The truth is, there are people here. We aren't alone. There are people who love us here and who we love. But having been able to rely on my family and close friends for years and years, I have no idea how to ask for help from new friends. I cry help, but only in my head - never out loud. Thankfully, I have Matt, who asks for help on my behalf. He passed the boys into the open arms of our wonderful neighbour, came to the hospital, and held me. The first time in 3 days we had been in the same room. He knew I needed help.

So Ella just came home on Monday, the house is a mess, I am a mess, and our Thanksgiving plans are now a mess. So instead of serving everyone a big dinner, we've invited them over to share in some American football joy, our favourite Thanksgiving tradition. I need the company, I need the companionship. I hope it comes.

No pigs here

22 November 2009

So we thought the swine flu had infiltrated our house. Ella had been sick for nearly a week, Asher was sounding gross as well, and Mommy had seen better days. Turns out that E had a major chest infection and is currently spending her 3rd day in the hospital. Good news is she's feeling loads better (as evidenced by the picture below), though still needs some monitoring for the oxygen levels in her blood. Hopefully she'll be released today. We're so happy to be getting our Ella-monster back. It's been quite an ordeal.
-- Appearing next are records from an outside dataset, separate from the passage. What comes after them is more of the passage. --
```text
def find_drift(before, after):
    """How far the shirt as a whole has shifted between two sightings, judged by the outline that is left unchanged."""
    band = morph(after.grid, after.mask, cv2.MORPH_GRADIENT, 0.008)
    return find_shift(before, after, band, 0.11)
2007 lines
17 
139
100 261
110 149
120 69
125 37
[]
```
Oh, and Asher has bronchiolitis. He's finally starting to eat better, but a sick baby who can't breathe through his nose is an angry baby. Mommy's hanging in there, too. Sore throat and unbelievably runny nose, but still kickin' it.

Long week.

Late nights are good for writers

07 November 2009

I was just thinking that I wish I had time to write or update the blog, but seeing as how I've usually got a child in my hands or around my legs, the writing has been one of those things I've had to sacrifice in order to be an attentive parent. However, Saturday nights the man is away late at youth group, the kids are finally in bed (for now) and I'm finding myself with just a bit of time before the laundry buzzes and the pacifier falls out in order to write.

Now, what to say...

Like everyone else in the world these days, finances weigh heavily on my mind. It's actually been a downright scary few weeks, coming face to face with the possibility of leaving here sooner than expected. But a good friend of ours says all we need to worry about is having enough for today. And amazingly, God has given us enough for all the days up till now and the weight that's been hanging on our shoulders isn't as heavy as it was at first. We're planning on staying put for now, but I have a tendency to prepare myself for disappointment anyway.

This week the boy said something sad that made me audibly gasp and reach for some kleenex.

"It's too bad I don't have any friends." He didn't seem particularly upset about that realisation, but I was!

I said, "Jackson! You don't think you have any friends?"

"Well, I have pretend friends. And that's fun!" he replies.

What is a mother to do? What on earth do I say when I know it is, in fact, a true statement? The child does not have any friends. I think we've dropped the ball somewhere along the way... I'm so sad that the ball that was dropped was a need for our child.

The baby boy is tearing me apart in altogether different ways. Why is sleep always the issue? I'm facing the prospect of permanently giving up caffeine. Not something I'm looking forward to doing, but again, this mother is at a loss on how to proceed otherwise. I just realised that I'm not just a mother, but I'm a mother of boys. Plural. I worry next to nothing about the girl (she's a tough girl, with a capital T), but it's the boys that I fret over. Is that weird?

Oh, and I'm thinking of cutting off all my hair. There's only so much pulling and tearing and spit-up one head of hair can handle in a day. Thoughts? Is it really smart to cut one's hair super short if it is thick and curly?